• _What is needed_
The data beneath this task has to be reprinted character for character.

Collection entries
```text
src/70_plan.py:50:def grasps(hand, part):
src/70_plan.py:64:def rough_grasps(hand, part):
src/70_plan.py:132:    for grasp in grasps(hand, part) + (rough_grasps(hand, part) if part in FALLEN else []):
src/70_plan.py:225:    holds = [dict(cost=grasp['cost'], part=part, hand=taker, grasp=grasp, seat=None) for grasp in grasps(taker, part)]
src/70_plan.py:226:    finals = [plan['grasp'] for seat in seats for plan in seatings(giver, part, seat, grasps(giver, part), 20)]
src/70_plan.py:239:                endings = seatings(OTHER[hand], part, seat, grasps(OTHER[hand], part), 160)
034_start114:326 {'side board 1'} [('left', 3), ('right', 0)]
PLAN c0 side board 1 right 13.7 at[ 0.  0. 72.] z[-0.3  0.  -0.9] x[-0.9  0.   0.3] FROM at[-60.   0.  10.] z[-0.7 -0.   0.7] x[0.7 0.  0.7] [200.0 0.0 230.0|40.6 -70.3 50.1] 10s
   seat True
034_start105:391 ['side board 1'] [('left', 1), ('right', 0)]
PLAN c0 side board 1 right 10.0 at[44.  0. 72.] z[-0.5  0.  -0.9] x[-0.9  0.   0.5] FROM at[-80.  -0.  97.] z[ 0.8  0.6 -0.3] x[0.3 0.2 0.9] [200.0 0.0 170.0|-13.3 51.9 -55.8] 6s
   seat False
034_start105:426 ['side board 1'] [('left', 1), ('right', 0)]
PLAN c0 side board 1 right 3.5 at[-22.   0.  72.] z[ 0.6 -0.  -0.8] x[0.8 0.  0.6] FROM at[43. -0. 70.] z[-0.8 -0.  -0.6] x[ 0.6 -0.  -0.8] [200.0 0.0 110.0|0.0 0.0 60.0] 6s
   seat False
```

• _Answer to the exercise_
```text
src/70_plan.py:50:def grasps(hand, part):
src/70_plan.py:64:def rough_grasps(hand, part):
src/70_plan.py:132:    for grasp in grasps(hand, part) + (rough_grasps(hand, part) if part in FALLEN else []):
src/70_plan.py:225:    holds = [dict(cost=grasp['cost'], part=part, hand=taker, grasp=grasp, seat=None) for grasp in grasps(taker, part)]
src/70_plan.py:226:    finals = [plan['grasp'] for seat in seats for plan in seatings(giver, part, seat, grasps(giver, part), 20)]
src/70_plan.py:239:                endings = seatings(OTHER[hand], part, seat, grasps(OTHER[hand], part), 160)
034_start114:326 {'side board 1'} [('left', 3), ('right', 0)]
PLAN c0 side board 1 right 13.7 at[ 0.  0. 72.] z[-0.3  0.  -0.9] x[-0.9  0.   0.3] FROM at[-60.   0.  10.] z[-0.7 -0.   0.7] x[0.7 0.  0.7] [200.0 0.0 230.0|40.6 -70.3 50.1] 10s
   seat True
034_start105:391 ['side board 1'] [('left', 1), ('right', 0)]
PLAN c0 side board 1 right 10.0 at[44.  0. 72.] z[-0.5  0.  -0.9] x[-0.9  0.   0.5] FROM at[-80.  -0.  97.] z[ 0.8  0.6 -0.3] x[0.3 0.2 0.9] [200.0 0.0 170.0|-13.3 51.9 -55.8] 6s
   seat False
034_start105:426 ['side board 1'] [('left', 1), ('right', 0)]
PLAN c0 side board 1 right 3.5 at[-22.   0.  72.] z[ 0.6 -0.  -0.8] x[0.8 0.  0.6] FROM at[43. -0. 70.] z[-0.8 -0.  -0.6] x[ 0.6 -0.  -0.8] [200.0 0.0 110.0|0.0 0.0 60.0] 6s
   seat False
```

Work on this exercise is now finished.